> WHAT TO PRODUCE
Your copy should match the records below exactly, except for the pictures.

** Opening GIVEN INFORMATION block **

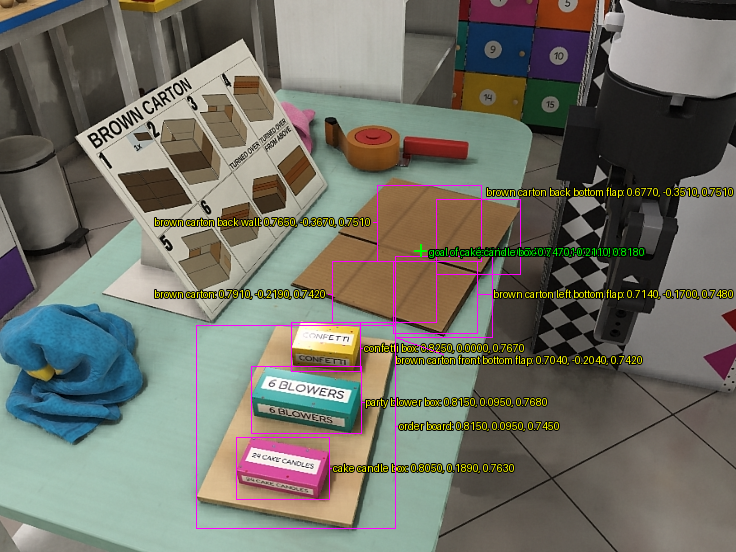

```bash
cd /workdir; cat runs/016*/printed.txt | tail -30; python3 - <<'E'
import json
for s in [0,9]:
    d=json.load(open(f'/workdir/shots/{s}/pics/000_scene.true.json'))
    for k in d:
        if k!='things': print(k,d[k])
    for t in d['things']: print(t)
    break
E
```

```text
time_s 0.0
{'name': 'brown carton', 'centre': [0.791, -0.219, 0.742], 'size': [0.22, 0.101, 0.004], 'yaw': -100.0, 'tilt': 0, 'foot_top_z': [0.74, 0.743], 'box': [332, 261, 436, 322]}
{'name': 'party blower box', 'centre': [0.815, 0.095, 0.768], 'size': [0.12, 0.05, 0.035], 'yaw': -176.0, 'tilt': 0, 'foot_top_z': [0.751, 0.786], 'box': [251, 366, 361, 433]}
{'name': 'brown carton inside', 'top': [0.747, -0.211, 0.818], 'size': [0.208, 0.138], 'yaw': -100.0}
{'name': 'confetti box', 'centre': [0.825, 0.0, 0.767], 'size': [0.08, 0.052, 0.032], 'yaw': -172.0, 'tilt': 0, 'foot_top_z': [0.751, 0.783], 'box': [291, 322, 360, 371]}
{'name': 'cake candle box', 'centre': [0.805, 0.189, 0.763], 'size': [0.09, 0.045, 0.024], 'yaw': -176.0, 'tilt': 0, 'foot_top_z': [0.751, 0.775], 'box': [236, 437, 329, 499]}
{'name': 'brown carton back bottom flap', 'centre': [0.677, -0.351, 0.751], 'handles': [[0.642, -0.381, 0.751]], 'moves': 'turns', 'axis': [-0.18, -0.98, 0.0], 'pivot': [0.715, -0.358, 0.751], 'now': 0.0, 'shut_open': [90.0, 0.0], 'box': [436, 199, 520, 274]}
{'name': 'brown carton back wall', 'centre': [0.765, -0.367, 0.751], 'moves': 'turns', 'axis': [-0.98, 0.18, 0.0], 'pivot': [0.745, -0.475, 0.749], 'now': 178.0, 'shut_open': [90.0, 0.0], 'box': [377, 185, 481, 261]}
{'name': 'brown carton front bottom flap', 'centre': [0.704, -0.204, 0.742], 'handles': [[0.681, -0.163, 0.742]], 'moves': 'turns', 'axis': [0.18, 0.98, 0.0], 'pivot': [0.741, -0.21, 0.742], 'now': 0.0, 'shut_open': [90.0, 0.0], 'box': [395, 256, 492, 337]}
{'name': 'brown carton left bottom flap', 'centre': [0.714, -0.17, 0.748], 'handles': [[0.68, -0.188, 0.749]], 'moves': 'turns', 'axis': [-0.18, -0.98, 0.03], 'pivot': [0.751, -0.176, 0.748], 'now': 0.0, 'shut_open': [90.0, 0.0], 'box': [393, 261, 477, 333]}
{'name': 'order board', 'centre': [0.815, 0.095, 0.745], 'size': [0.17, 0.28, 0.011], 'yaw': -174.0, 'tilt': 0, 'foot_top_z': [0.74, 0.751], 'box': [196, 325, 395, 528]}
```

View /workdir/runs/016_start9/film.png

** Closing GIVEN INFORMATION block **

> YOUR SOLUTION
```bash
cd /workdir; cat runs/016*/printed.txt | tail -30; python3 - <<'E'
import json
for s in [0,9]:
    d=json.load(open(f'/workdir/shots/{s}/pics/000_scene.true.json'))
    for k in d:
        if k!='things': print(k,d[k])
    for t in d['things']: print(t)
    break
E
```

```text
time_s 0.0
{'name': 'brown carton', 'centre': [0.791, -0.219, 0.742], 'size': [0.22, 0.101, 0.004], 'yaw': -100.0, 'tilt': 0, 'foot_top_z': [0.74, 0.743], 'box': [332, 261, 436, 322]}
{'name': 'party blower box', 'centre': [0.815, 0.095, 0.768], 'size': [0.12, 0.05, 0.035], 'yaw': -176.0, 'tilt': 0, 'foot_top_z': [0.751, 0.786], 'box': [251, 366, 361, 433]}
{'name': 'brown carton inside', 'top': [0.747, -0.211, 0.818], 'size': [0.208, 0.138], 'yaw': -100.0}
{'name': 'confetti box', 'centre': [0.825, 0.0, 0.767], 'size': [0.08, 0.052, 0.032], 'yaw': -172.0, 'tilt': 0, 'foot_top_z': [0.751, 0.783], 'box': [291, 322, 360, 371]}
{'name': 'cake candle box', 'centre': [0.805, 0.189, 0.763], 'size': [0.09, 0.045, 0.024], 'yaw': -176.0, 'tilt': 0, 'foot_top_z': [0.751, 0.775], 'box': [236, 437, 329, 499]}
{'name': 'brown carton back bottom flap', 'centre': [0.677, -0.351, 0.751], 'handles': [[0.642, -0.381, 0.751]], 'moves': 'turns', 'axis': [-0.18, -0.98, 0.0], 'pivot': [0.715, -0.358, 0.751], 'now': 0.0, 'shut_open': [90.0, 0.0], 'box': [436, 199, 520, 274]}
{'name': 'brown carton back wall', 'centre': [0.765, -0.367, 0.751], 'moves': 'turns', 'axis': [-0.98, 0.18, 0.0], 'pivot': [0.745, -0.475, 0.749], 'now': 178.0, 'shut_open': [90.0, 0.0], 'box': [377, 185, 481, 261]}
{'name': 'brown carton front bottom flap', 'centre': [0.704, -0.204, 0.742], 'handles': [[0.681, -0.163, 0.742]], 'moves': 'turns', 'axis': [0.18, 0.98, 0.0], 'pivot': [0.741, -0.21, 0.742], 'now': 0.0, 'shut_open': [90.0, 0.0], 'box': [395, 256, 492, 337]}
{'name': 'brown carton left bottom flap', 'centre': [0.714, -0.17, 0.748], 'handles': [[0.68, -0.188, 0.749]], 'moves': 'turns', 'axis': [-0.18, -0.98, 0.03], 'pivot': [0.751, -0.176, 0.748], 'now': 0.0, 'shut_open': [90.0, 0.0], 'box': [393, 261, 477, 333]}
{'name': 'order board', 'centre': [0.815, 0.095, 0.745], 'size': [0.17, 0.28, 0.011], 'yaw': -174.0, 'tilt': 0, 'foot_top_z': [0.74, 0.751], 'box': [196, 325, 395, 528]}
```

View /workdir/runs/016_start9/film.png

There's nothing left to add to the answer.